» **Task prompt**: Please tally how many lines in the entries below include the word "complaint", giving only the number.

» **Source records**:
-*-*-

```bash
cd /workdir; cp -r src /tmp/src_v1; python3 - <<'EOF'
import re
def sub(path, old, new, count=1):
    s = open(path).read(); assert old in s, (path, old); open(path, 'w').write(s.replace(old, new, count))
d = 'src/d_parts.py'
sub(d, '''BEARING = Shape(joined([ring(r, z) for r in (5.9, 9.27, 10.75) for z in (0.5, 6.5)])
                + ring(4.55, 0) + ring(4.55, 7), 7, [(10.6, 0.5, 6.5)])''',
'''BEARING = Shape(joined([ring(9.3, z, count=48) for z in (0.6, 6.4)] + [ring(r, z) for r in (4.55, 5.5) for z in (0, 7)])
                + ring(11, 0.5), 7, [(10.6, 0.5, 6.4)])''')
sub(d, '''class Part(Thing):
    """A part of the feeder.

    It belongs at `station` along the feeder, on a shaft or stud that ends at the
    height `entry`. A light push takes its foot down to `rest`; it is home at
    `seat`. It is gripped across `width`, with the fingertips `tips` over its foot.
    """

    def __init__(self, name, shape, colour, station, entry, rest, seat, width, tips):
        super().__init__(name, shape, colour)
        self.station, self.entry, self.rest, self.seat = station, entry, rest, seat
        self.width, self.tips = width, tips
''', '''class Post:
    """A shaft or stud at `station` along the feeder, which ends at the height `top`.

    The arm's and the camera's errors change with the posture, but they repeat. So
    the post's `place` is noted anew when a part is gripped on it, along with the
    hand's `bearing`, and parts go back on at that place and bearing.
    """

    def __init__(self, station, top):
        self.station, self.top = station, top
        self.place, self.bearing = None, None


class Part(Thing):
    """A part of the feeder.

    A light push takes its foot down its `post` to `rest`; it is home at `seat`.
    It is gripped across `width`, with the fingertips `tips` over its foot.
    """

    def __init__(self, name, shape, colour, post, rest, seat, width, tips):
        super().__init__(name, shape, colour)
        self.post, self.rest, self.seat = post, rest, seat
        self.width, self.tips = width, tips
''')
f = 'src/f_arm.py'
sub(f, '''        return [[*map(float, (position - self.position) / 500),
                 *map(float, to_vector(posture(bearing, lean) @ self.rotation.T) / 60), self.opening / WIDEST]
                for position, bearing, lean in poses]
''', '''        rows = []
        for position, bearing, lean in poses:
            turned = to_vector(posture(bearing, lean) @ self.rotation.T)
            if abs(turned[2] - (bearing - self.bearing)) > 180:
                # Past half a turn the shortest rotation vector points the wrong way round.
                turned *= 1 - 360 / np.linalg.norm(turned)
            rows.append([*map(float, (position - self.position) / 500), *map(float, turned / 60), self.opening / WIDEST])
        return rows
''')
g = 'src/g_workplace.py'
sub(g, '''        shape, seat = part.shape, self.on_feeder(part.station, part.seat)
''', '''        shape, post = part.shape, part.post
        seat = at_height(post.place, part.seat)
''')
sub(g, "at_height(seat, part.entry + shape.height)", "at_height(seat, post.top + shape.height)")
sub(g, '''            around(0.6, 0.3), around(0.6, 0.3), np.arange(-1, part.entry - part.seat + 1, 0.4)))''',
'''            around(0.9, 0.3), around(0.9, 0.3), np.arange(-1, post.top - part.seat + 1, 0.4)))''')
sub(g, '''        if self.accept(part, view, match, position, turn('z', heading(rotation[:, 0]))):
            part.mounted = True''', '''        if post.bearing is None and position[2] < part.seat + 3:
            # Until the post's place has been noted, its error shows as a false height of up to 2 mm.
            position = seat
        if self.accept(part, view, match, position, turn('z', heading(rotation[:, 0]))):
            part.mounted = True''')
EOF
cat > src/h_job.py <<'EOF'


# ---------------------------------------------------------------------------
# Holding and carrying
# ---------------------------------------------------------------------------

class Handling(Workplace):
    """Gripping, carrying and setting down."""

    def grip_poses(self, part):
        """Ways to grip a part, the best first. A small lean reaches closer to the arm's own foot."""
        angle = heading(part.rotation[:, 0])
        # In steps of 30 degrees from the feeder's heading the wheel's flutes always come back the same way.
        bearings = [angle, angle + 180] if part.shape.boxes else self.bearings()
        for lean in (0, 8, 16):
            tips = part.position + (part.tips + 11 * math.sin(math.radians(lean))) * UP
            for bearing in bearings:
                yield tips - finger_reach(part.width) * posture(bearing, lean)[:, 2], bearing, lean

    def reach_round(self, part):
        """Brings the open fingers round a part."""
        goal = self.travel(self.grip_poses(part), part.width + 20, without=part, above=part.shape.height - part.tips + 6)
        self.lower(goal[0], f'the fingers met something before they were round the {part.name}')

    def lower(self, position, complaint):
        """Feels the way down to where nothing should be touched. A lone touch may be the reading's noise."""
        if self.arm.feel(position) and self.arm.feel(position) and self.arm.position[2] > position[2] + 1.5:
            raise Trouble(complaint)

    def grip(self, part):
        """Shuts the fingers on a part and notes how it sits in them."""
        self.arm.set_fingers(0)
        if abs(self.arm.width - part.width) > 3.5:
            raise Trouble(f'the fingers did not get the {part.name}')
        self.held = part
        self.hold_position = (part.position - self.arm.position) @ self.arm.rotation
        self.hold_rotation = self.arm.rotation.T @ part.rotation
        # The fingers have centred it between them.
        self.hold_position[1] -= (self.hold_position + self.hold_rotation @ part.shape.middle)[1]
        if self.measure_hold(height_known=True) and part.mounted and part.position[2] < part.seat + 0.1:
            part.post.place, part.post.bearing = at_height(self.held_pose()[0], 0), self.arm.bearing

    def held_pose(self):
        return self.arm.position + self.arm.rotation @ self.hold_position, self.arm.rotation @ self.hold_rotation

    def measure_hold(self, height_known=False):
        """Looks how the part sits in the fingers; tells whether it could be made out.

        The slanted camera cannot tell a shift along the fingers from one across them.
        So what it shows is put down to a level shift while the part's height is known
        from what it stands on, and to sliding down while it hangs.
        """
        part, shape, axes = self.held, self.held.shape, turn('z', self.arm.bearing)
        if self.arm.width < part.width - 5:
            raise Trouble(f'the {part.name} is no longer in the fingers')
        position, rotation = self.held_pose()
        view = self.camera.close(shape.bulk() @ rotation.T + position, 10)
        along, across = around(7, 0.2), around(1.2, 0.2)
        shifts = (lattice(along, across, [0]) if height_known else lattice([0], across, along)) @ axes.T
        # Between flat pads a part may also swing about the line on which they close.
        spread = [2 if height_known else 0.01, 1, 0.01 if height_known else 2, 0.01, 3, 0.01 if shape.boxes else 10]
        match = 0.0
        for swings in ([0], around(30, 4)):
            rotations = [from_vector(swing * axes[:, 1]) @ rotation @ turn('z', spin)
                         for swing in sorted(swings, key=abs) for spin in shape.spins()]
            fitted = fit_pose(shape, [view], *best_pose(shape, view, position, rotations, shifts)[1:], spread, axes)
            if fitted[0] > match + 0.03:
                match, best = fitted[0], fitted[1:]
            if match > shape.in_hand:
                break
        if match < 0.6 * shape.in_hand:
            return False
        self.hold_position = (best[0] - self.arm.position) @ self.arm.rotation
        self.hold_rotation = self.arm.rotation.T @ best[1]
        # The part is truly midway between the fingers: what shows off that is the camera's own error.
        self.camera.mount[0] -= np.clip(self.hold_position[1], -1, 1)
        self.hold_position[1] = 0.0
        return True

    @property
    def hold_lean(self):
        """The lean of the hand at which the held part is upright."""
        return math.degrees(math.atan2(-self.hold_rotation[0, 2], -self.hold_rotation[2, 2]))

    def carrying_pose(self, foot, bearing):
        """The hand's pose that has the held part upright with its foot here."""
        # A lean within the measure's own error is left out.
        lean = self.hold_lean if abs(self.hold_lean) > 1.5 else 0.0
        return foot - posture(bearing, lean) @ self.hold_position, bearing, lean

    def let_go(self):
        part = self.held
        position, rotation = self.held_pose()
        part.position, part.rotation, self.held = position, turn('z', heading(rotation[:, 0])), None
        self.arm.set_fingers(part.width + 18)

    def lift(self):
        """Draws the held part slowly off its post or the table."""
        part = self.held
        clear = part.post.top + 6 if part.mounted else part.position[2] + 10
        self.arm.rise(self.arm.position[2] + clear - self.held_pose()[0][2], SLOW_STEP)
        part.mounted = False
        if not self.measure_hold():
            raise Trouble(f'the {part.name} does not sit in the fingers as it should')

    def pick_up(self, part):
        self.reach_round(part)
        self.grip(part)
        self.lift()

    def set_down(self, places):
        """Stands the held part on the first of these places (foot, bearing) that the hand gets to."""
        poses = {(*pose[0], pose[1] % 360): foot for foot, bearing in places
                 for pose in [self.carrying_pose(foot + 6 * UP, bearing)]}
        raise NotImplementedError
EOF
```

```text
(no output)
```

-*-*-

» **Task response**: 2